Working-age people living in states governed largely with conservative policies are more likely to die early than people in states with more left-leaning policies, a new study finds, corroborating observations and theories that left-wing political commentators have maintained for years.
The study, published this week in PLOS ONE, analyzed a wide swath of policies relating to the criminal legal system, health care, taxes, climate and the environment, firearms, and labor, rating them between a 0 and 1 scale, where zero is the maximum conservative score and one is the maximum left-leaning score. They compared those policies with mortality rates in a 20-year span between 1999 and 2019.
The authors found that the rate of death among people between 25 and 64 in states with predominantly conservative policies was higher than in states with predominantly liberal policies. In nearly every policy area that the authors analyzed, left-leaning policies were associated with a lower rate of death.
Further, the authors found that these left-leaning policies could save lives if implemented nationwide.
“Simulations indicate that changing all policy domains in all states to a fully liberal orientation might have saved 171,030 lives in 2019, while changing them to a fully conservative orientation might have cost 217,635 lives,” the authors wrote.

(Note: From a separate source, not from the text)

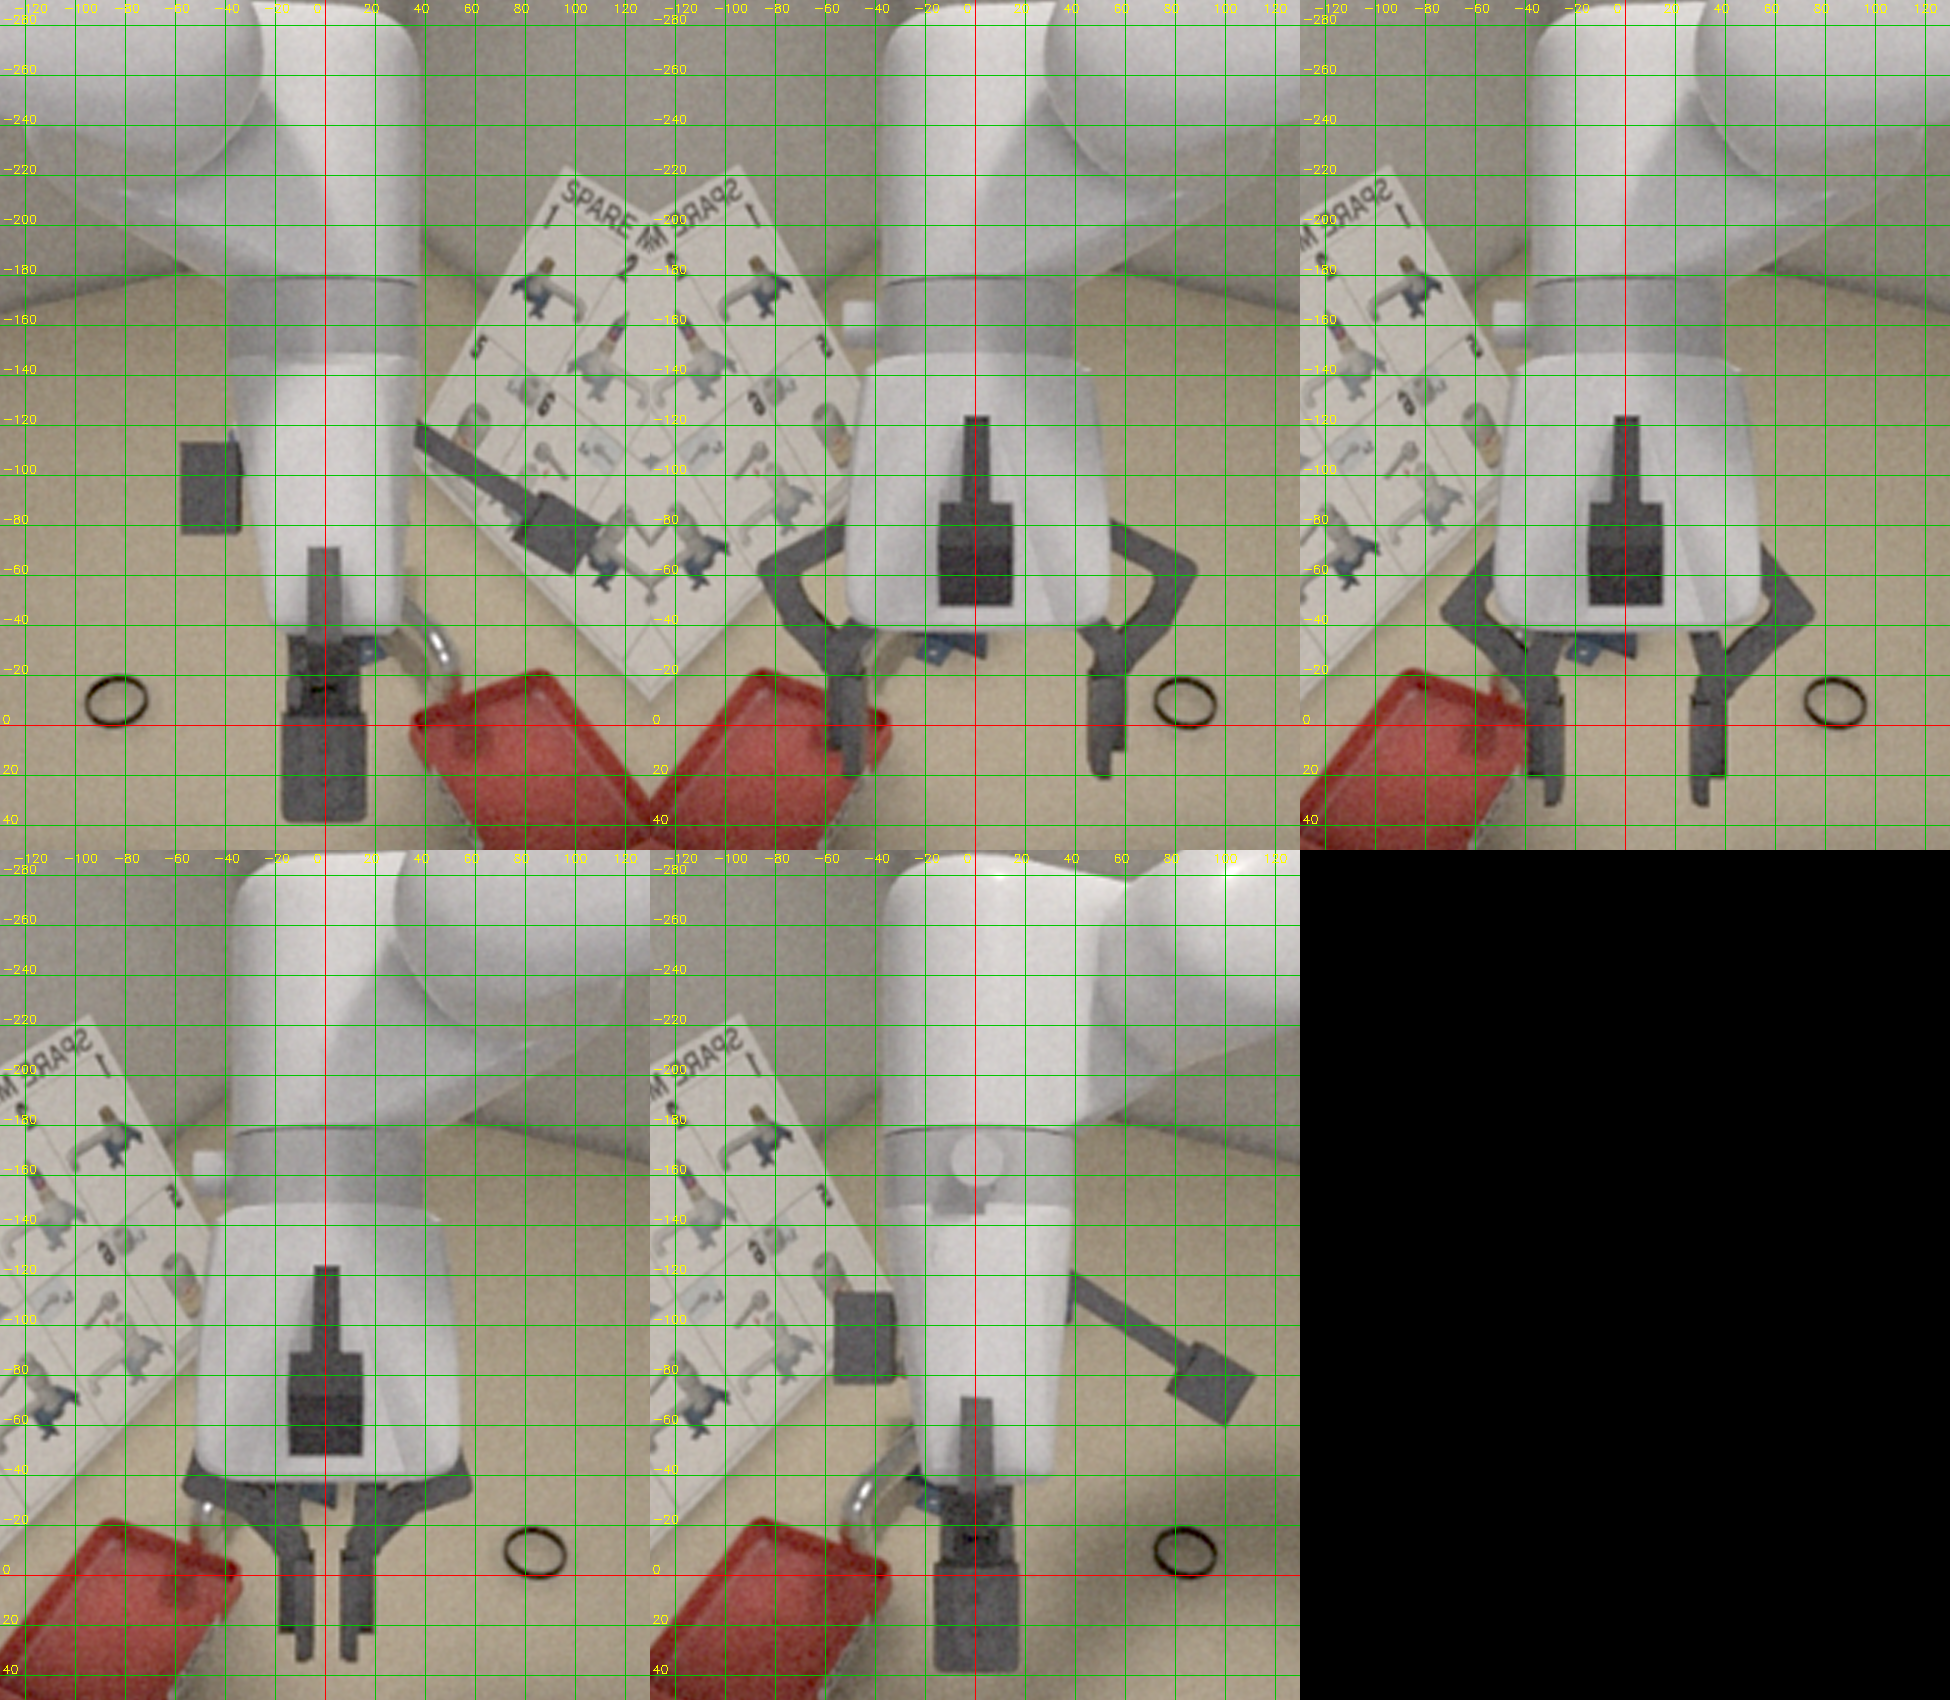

This research lends statistical evidence to what the left wing has maintained for many years: left-leaning and leftist policies are not only a moral imperative but also, in many cases by design, save lives. Conservative policies, meanwhile, are often designed to consolidate capital and help corporations and the wealthy hoard ever more money and power — which comes with devastating human consequences.
“If a state policy maker were to say to me, ‘it’s unfair to criticize my state because I have a low-educated, low income population,’ I would ask them, ‘why do you have a low-educated, low-income population?’” lead study author Jennifer Karas Montez, sociology professor at Syracuse University, told USA Today. “It’s because of your policy environment.”
Indeed, co-author Steven Woolf, director emeritus of the Center on Society and Health at Virginia Commonwealth University in Richmond, told USA Today that the study showed that higher mortality was associated with policies “helping the private sector to thrive in hopes that the economic gains would trickle down to those who need more assistance.”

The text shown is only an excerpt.